Download or read book 17A Keong Saik Road written by Charmaine Leung and published by Ethos Books. This book was released on 2023-04-25 with total page 210 pages. Available in PDF, EPUB and Kindle. Book excerpt: Mummy, why do you always have to leave for 17A… 17A Keong Saik Road recounts Charmaine Leung’s growing-up years on Keong Saik Road in the 1970s when it was a prominent red-light precinct in Chinatown in Singapore. An interweaving of past and present narratives, 17A Keong Saik Road tells of her mother’s journey as a young child put up for sale to becoming the madame of a brothel in Keong Saik. Unfolding her story as the daughter of a brothel operator and witnessing these changes to her family, Charmaine traces the transformation of the Keong Saik area from the 1930s to the present, and through writing, finds reconciliation. A beautiful dedication to the past, to memory, and to the people who have gone before us, 17A Keong Saik Road tells the rich stories of the Ma Je, the Pei Pa Zai, and the Dai Gu Liong—marginalised, forgotten women of the past, who despite their difficulties, persevered in working towards the hope of a better future.

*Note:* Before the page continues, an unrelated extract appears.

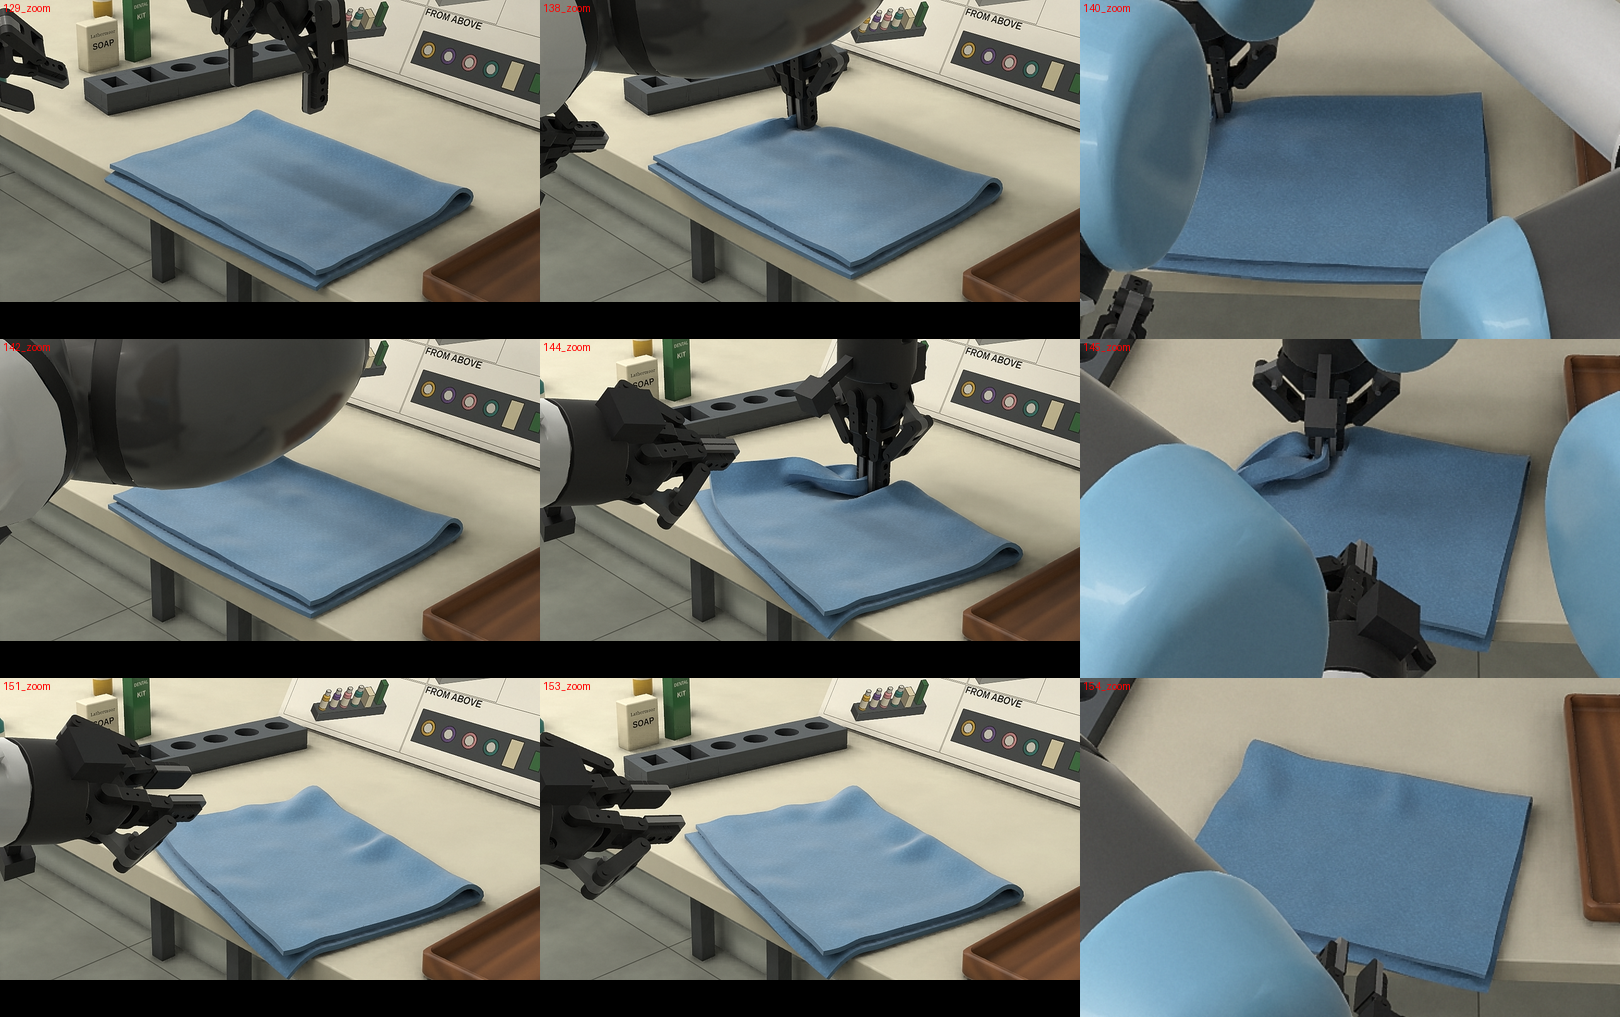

Book The Art of Advocacy in Singapore

Download or read book The Art of Advocacy in Singapore written by Constance Singam and published by Ethos Books. This book was released on 2022-08-04 with total page 455 pages. Available in PDF, EPUB and Kindle. Book excerpt: Advocacy is a tricky pursuit in Singapore. Your motives can be questioned, your activities monitored, and your scope for action limited. Despite the constraints, civil society activists have persisted, finding ways to pursue their cause and to try to bring about the changes they believe important for Singapore. In 2013 a small group of civil society stalwarts set out to acknowledge the contributions of these unsung heroes. The Singapore Advocacy Awards was launched, a 3-year project that saw a total of 18 individuals and organisations being honoured. In this book, 37 activists, many of them winners of the Awards, write about their causes and discuss the strategies shaped and lessons learnt as they practise the delicate art of advocacy in Singapore. Reflecting the nature of civil society, there is a diversity of voices. Some give a more personal account, while others describe the institutional experience of advocacy work. Some essays are short and sweet, others long and detailed. They appear ordered alphabetically by the cause.

Book Friction

    Book Details:
  • Author : Anna Lowenhaupt Tsing
  • Publisher : Princeton University Press
  • Release : 2024-08-06
  • ISBN : 0691263515
  • Pages : 352 pages

Download or read book Friction written by Anna Lowenhaupt Tsing and published by Princeton University Press. This book was released on 2024-08-06 with total page 352 pages. Available in PDF, EPUB and Kindle. Book excerpt: What the struggle over the Indonesian rainforests can teach us about the social frictions that shape the world around us Rubbing two sticks together produces heat and light while one stick alone is just a stick. It is the friction that produces movement, action, and effect. Anthropologist Anna Lowenhaupt Tsing challenges the widespread view that globalization invariably signifies a clash of cultures, developing friction as a metaphor for the diverse and conflicting social interactions that make up our contemporary world. Tsing focuses on the rainforests of Indonesia, where in the 1980s and 1990s capitalist interests increasingly reshaped the landscape not so much through corporate design as through awkward chains of legal and illegal entrepreneurs that wrested the land from previous claimants, creating resources for distant markets. In response, environmental movements arose to defend the rainforests and the communities of people who live in them. Not confined to a village, province, or nation, the social drama of the Indonesian rainforests includes local and national environmentalists, international science, North American investors, advocates for Brazilian rubber tappers, United Nations funding agencies, mountaineers, village elders, and urban students—all drawn into unpredictable, messy misunderstandings, but misunderstandings that sometimes work out. Providing an invaluable portfolio of methods for the study of global interconnections, Friction shows how cultural differences are in the grip of worldly encounter and reveals how much is overlooked in contemporary theories of the global.